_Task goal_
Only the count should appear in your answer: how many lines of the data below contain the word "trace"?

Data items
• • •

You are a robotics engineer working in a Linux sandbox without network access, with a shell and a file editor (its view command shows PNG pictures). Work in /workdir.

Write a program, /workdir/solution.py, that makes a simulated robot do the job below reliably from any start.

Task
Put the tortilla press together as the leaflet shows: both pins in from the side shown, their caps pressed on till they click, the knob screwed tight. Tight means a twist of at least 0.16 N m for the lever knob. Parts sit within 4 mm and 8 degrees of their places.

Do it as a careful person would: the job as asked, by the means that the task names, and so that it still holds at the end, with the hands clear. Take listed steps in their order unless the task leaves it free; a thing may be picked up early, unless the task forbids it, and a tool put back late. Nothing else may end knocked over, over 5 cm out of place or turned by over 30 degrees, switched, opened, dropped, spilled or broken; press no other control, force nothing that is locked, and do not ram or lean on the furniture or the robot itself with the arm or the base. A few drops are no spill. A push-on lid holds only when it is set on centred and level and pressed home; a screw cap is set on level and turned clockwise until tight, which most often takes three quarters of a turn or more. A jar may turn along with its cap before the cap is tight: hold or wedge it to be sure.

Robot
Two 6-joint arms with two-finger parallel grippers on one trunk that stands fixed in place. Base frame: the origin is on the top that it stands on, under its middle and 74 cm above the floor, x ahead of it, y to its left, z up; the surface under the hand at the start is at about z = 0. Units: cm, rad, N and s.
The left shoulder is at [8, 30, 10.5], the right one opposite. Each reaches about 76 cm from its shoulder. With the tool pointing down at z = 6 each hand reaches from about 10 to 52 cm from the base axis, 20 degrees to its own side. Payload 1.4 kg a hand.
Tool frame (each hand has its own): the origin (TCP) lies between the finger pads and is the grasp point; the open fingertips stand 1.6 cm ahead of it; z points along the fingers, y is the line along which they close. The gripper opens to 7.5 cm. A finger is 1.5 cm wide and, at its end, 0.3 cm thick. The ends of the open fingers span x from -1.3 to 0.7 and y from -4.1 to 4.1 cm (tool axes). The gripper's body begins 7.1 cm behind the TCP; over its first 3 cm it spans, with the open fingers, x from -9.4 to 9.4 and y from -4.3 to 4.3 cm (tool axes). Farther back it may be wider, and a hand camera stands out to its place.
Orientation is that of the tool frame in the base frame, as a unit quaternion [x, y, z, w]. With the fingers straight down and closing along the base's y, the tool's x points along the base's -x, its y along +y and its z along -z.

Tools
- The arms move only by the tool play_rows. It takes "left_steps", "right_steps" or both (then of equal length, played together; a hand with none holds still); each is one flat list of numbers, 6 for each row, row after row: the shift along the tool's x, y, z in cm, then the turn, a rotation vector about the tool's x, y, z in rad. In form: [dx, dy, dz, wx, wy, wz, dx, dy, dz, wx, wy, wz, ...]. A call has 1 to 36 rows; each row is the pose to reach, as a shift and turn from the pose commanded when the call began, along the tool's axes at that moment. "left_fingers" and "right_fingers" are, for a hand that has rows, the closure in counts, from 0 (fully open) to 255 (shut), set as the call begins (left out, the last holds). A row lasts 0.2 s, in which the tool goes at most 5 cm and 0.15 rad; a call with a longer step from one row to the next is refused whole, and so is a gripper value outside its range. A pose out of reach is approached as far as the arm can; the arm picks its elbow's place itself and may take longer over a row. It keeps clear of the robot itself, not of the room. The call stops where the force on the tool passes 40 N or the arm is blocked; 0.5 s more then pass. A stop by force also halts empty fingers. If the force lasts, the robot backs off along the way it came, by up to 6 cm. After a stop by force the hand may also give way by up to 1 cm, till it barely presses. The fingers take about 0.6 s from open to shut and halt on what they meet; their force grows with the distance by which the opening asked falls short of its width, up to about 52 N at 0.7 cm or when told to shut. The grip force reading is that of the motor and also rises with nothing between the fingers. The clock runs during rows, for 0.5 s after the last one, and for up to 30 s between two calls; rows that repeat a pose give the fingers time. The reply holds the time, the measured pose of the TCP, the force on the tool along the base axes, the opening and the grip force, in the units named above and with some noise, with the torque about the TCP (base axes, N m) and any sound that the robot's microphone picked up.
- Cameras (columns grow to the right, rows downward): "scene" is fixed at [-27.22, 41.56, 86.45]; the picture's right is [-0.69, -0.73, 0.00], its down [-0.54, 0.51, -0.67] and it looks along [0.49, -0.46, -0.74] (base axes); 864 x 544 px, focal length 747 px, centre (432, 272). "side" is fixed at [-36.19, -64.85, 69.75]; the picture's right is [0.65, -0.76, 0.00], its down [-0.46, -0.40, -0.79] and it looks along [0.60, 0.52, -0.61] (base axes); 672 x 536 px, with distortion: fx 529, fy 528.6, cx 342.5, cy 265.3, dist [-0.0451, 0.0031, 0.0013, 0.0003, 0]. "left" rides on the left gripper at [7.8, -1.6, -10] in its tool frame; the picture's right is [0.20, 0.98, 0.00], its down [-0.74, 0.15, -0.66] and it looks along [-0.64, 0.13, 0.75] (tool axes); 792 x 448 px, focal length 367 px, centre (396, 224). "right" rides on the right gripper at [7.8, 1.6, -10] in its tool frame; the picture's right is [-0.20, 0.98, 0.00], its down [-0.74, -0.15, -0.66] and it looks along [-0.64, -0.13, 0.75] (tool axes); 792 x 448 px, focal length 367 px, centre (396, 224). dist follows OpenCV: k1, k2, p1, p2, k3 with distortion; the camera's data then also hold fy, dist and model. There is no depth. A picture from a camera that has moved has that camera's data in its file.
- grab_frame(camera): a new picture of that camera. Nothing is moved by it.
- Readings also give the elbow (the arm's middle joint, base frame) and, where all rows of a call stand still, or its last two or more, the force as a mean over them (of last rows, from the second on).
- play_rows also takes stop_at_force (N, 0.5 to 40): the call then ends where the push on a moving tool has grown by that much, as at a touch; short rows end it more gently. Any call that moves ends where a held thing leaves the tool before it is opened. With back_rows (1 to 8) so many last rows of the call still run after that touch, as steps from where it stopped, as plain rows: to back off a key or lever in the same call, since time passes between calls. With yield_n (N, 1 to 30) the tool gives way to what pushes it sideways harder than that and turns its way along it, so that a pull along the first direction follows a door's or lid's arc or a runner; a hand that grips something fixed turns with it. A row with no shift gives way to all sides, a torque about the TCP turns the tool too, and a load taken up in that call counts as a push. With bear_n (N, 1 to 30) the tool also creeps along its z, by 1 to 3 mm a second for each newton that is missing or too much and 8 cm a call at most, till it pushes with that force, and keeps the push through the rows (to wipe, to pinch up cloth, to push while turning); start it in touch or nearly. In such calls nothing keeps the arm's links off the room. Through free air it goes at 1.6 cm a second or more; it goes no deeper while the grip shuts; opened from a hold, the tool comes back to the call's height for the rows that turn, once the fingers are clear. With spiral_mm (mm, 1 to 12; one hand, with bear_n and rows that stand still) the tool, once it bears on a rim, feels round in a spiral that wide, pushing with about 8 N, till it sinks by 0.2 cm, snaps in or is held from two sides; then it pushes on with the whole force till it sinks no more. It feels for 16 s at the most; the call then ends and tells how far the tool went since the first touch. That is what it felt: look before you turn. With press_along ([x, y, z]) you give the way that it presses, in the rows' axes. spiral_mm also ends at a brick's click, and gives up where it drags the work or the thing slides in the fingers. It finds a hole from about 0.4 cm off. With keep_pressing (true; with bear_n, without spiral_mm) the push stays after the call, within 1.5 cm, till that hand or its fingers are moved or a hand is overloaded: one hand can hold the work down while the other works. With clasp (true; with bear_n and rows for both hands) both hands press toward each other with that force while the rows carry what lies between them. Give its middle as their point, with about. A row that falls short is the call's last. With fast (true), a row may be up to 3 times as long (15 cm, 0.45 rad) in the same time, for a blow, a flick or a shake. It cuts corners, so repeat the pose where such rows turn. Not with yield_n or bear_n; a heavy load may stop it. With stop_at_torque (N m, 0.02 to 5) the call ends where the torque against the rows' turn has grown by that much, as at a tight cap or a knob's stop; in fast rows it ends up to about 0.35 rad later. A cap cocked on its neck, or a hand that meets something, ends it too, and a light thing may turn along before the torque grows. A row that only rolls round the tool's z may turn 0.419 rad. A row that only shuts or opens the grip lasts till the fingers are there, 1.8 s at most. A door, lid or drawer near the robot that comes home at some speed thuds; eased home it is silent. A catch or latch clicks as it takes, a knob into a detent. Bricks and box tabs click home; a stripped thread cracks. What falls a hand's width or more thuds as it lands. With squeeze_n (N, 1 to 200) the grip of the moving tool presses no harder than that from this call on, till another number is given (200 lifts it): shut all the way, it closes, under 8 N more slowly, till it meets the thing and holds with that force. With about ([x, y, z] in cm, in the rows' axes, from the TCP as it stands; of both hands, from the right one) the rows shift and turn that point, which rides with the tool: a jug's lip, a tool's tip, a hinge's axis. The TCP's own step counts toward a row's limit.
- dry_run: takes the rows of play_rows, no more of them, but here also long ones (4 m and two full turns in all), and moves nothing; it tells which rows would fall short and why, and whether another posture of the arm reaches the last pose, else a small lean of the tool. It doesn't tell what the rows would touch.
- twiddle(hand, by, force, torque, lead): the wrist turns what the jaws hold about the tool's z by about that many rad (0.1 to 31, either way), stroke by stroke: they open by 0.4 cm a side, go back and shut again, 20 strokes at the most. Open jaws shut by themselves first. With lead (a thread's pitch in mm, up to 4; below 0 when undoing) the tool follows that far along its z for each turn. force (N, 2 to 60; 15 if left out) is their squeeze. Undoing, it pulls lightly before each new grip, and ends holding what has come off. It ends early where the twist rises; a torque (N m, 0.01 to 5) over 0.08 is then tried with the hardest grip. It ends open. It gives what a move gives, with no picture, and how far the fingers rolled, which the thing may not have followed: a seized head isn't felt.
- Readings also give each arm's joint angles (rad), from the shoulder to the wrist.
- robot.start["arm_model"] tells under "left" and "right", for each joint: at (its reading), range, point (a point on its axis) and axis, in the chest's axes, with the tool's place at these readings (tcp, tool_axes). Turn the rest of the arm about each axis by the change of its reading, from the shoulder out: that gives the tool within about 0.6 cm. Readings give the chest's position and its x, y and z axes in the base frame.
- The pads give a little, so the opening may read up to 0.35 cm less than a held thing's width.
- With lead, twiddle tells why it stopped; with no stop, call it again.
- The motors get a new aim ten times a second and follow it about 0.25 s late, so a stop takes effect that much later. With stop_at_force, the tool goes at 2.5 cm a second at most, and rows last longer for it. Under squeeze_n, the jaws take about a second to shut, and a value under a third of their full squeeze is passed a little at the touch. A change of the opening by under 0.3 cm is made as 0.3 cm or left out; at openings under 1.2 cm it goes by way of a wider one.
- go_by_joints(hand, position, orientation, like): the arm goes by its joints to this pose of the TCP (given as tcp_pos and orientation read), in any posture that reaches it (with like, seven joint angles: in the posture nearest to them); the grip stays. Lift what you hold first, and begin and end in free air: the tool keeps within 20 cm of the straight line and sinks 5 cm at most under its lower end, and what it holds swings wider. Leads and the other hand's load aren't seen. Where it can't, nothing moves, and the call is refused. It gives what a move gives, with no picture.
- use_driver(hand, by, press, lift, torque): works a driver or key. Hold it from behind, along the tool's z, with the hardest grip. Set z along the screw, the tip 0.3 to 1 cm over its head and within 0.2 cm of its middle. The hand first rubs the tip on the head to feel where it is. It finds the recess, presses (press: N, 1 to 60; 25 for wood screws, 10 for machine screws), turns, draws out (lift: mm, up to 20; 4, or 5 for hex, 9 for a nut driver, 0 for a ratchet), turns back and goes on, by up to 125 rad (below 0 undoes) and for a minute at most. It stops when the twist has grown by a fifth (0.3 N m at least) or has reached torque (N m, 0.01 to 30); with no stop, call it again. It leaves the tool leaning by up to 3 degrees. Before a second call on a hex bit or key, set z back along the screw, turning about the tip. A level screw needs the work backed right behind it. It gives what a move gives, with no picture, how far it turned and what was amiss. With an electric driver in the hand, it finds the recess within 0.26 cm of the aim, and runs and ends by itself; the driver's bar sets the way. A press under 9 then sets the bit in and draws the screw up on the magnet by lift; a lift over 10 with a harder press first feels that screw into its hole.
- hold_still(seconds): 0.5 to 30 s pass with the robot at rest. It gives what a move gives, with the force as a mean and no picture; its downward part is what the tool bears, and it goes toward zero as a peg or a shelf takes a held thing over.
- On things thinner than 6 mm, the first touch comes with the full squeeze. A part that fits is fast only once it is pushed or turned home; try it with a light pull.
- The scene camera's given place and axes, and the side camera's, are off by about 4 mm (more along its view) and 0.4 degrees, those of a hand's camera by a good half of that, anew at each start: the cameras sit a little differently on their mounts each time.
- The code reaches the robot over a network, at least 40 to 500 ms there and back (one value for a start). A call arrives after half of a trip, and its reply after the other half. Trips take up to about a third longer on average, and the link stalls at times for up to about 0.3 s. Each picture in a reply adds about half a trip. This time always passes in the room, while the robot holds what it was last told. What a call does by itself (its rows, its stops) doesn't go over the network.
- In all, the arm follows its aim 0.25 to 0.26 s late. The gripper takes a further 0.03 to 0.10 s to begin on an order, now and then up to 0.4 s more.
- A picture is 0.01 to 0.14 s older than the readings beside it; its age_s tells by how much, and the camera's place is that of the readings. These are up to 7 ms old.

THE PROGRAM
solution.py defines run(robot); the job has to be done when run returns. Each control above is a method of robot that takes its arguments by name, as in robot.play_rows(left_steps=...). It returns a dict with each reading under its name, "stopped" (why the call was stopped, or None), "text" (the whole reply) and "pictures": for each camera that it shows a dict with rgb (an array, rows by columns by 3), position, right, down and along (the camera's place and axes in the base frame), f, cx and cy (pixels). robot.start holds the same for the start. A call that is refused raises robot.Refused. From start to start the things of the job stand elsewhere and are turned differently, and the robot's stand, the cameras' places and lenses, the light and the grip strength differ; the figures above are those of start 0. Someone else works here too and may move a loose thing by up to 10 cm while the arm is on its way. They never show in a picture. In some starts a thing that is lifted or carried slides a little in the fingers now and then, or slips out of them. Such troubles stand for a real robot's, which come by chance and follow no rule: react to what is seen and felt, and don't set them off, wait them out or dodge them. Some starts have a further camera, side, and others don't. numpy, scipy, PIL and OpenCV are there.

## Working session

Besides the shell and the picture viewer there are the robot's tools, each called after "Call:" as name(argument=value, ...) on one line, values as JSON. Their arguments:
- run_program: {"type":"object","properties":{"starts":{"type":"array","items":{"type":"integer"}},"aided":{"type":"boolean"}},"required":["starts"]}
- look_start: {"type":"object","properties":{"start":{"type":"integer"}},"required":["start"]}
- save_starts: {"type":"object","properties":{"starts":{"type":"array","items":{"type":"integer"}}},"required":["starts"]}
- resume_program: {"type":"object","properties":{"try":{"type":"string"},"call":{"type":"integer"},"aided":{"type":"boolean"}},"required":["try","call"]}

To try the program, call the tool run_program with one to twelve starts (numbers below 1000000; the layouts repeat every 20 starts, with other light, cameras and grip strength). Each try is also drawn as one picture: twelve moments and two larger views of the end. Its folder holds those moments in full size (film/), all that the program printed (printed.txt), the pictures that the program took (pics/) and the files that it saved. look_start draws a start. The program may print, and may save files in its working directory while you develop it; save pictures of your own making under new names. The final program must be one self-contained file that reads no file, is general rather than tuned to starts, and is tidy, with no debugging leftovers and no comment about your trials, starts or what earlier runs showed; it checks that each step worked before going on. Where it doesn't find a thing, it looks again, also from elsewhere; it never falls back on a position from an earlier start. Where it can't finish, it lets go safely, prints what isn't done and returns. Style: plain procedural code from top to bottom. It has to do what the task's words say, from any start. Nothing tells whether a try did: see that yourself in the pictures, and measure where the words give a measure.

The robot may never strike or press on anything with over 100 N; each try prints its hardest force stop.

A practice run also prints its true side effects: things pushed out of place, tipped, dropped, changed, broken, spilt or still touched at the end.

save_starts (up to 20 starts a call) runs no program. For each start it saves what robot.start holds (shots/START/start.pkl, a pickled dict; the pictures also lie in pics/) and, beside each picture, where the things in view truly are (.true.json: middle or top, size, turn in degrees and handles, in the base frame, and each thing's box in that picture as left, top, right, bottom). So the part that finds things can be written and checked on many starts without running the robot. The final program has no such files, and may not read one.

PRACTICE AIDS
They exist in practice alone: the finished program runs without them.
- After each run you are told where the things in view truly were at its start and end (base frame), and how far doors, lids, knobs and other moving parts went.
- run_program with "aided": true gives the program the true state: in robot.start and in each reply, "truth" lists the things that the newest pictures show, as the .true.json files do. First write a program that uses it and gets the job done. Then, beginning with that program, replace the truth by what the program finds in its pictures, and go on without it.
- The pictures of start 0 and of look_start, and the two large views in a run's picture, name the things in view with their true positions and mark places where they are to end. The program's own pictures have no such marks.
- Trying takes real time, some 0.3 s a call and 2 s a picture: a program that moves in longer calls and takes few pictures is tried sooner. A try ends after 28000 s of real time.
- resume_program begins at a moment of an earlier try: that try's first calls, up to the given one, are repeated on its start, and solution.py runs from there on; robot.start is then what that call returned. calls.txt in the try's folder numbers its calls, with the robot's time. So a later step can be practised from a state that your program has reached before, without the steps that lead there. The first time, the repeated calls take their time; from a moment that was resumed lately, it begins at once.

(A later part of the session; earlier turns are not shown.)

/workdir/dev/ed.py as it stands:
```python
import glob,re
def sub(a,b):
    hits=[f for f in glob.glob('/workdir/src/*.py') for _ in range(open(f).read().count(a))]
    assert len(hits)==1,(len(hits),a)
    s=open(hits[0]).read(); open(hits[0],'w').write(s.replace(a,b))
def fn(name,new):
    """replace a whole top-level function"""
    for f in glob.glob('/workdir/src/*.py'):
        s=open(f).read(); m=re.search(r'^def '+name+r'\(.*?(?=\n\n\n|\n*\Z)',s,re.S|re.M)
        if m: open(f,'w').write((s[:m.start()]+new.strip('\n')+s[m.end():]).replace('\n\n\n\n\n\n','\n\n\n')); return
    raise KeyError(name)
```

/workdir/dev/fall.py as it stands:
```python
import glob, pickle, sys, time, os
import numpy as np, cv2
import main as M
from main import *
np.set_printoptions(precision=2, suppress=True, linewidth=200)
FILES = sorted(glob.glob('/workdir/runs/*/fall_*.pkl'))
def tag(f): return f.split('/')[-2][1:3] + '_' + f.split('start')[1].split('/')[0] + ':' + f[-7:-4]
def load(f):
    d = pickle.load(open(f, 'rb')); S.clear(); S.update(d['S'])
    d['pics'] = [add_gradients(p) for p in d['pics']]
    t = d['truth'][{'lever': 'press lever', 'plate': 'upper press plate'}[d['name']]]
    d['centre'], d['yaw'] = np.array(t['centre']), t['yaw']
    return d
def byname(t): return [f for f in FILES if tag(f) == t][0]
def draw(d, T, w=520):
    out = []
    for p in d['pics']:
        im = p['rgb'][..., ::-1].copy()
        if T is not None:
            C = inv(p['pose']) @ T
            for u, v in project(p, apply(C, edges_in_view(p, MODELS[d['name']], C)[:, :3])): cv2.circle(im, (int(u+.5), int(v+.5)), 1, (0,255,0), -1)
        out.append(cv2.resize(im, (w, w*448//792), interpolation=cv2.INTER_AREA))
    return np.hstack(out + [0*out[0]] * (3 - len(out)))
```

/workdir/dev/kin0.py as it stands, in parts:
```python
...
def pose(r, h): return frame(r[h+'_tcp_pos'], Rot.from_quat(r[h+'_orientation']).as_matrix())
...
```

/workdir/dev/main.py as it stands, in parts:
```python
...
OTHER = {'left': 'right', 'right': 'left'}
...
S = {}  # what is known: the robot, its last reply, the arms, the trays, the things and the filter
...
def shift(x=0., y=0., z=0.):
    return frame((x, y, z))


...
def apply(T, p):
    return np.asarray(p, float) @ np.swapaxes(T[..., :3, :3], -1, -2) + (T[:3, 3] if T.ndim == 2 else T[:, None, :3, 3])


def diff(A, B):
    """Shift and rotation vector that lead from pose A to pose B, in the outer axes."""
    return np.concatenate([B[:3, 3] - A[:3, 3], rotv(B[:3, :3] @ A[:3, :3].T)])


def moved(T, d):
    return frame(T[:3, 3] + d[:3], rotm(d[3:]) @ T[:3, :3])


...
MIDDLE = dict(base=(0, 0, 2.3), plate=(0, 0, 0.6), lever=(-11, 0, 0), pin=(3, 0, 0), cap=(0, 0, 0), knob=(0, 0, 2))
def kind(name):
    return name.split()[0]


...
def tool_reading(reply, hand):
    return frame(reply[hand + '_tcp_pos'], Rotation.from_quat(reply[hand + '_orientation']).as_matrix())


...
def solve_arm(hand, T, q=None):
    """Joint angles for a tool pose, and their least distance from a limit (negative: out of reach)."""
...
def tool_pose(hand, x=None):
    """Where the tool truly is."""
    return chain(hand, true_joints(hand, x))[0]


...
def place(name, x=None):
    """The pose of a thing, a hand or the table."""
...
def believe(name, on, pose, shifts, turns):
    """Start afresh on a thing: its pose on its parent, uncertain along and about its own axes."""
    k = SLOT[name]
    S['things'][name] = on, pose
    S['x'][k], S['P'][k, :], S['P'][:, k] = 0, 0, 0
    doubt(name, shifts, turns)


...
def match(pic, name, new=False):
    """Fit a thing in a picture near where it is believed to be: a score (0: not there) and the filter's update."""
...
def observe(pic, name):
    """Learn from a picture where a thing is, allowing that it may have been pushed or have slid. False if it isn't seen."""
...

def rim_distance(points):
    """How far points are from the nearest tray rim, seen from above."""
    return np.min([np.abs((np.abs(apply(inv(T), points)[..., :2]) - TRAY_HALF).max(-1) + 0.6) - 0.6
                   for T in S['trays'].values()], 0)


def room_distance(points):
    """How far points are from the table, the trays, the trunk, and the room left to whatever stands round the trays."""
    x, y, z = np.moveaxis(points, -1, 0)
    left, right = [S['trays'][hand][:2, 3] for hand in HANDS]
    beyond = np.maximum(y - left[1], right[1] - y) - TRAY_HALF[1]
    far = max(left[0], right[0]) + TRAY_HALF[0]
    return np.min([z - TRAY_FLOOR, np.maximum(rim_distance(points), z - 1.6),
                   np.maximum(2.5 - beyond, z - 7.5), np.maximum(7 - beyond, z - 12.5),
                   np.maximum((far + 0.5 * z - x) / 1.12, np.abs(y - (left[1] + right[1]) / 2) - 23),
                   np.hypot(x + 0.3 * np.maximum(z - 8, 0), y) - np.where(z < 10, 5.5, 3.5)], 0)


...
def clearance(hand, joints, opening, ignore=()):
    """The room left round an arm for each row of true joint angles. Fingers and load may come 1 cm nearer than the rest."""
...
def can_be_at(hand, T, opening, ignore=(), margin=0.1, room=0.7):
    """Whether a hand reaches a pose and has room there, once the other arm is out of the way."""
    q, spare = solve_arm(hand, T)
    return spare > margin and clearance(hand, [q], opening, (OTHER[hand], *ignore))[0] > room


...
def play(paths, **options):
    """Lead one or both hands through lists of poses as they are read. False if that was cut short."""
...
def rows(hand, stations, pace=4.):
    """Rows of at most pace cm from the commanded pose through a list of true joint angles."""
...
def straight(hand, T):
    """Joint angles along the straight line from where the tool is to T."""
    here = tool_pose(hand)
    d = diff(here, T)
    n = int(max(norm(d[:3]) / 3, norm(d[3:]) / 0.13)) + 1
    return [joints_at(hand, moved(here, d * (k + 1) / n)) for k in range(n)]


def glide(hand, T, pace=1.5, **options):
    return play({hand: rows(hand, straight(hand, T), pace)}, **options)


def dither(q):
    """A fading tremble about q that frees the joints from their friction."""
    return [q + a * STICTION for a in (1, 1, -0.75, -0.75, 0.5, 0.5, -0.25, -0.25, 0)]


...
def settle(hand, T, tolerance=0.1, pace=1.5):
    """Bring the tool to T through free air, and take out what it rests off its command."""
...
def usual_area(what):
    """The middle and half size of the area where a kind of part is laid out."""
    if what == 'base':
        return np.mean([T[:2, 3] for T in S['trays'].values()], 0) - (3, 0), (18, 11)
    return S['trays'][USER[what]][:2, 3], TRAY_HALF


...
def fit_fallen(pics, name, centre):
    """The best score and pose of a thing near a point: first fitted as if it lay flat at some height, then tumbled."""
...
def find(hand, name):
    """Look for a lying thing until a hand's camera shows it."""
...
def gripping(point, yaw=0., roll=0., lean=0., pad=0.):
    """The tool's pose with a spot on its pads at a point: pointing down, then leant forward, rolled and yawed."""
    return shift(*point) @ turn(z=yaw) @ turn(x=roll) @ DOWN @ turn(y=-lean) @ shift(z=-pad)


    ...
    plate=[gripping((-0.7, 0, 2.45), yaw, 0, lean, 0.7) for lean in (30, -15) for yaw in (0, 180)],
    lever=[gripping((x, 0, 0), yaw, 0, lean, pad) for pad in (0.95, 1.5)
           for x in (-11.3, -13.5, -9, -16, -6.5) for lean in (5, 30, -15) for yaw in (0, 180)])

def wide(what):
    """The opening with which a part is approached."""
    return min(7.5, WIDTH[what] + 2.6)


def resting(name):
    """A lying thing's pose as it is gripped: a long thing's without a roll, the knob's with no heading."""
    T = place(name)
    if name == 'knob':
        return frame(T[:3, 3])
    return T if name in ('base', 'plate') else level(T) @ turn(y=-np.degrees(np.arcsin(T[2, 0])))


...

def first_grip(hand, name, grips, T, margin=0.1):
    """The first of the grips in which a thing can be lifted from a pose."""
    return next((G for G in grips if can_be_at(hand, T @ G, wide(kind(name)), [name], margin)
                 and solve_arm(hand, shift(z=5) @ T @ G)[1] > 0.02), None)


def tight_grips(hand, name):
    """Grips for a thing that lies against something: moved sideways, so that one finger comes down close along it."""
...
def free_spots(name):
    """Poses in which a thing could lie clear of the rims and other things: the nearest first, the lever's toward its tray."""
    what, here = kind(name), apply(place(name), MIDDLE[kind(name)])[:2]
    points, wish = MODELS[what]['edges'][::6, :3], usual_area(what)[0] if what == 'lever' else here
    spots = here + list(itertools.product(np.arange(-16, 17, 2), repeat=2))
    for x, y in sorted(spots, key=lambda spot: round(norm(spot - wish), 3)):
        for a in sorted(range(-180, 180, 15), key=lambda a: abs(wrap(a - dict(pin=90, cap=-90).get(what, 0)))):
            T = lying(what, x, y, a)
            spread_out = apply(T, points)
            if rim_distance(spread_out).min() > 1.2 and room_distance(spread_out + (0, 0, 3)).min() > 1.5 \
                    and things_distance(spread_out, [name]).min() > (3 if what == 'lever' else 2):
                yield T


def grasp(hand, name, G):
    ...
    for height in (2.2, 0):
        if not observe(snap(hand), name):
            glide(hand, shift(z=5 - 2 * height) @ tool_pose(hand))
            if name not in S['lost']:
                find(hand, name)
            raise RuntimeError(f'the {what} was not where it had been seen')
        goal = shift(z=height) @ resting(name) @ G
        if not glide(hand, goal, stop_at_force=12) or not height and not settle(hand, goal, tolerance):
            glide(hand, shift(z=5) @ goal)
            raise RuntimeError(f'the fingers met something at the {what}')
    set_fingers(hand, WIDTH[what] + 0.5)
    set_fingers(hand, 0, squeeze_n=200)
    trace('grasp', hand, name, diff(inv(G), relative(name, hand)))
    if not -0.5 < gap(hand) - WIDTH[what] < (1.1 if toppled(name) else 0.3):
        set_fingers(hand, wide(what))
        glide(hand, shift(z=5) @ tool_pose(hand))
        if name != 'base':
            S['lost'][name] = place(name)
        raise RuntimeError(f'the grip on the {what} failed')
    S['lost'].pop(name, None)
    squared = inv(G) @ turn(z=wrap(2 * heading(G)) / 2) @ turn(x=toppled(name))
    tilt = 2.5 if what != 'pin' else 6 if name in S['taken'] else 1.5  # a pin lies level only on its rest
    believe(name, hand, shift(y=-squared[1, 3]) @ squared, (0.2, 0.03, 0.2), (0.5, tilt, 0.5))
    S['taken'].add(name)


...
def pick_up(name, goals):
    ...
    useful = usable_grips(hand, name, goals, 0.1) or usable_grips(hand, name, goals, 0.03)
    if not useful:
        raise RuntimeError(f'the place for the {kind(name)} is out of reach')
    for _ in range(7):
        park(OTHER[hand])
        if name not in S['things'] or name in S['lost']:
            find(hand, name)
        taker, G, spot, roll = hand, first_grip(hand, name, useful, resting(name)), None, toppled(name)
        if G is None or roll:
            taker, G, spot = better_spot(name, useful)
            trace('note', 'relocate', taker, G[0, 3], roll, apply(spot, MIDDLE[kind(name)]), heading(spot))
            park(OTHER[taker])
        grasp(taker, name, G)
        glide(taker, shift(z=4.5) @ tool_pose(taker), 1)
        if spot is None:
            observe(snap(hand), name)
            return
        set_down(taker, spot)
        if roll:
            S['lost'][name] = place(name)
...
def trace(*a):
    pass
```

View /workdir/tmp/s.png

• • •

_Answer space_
3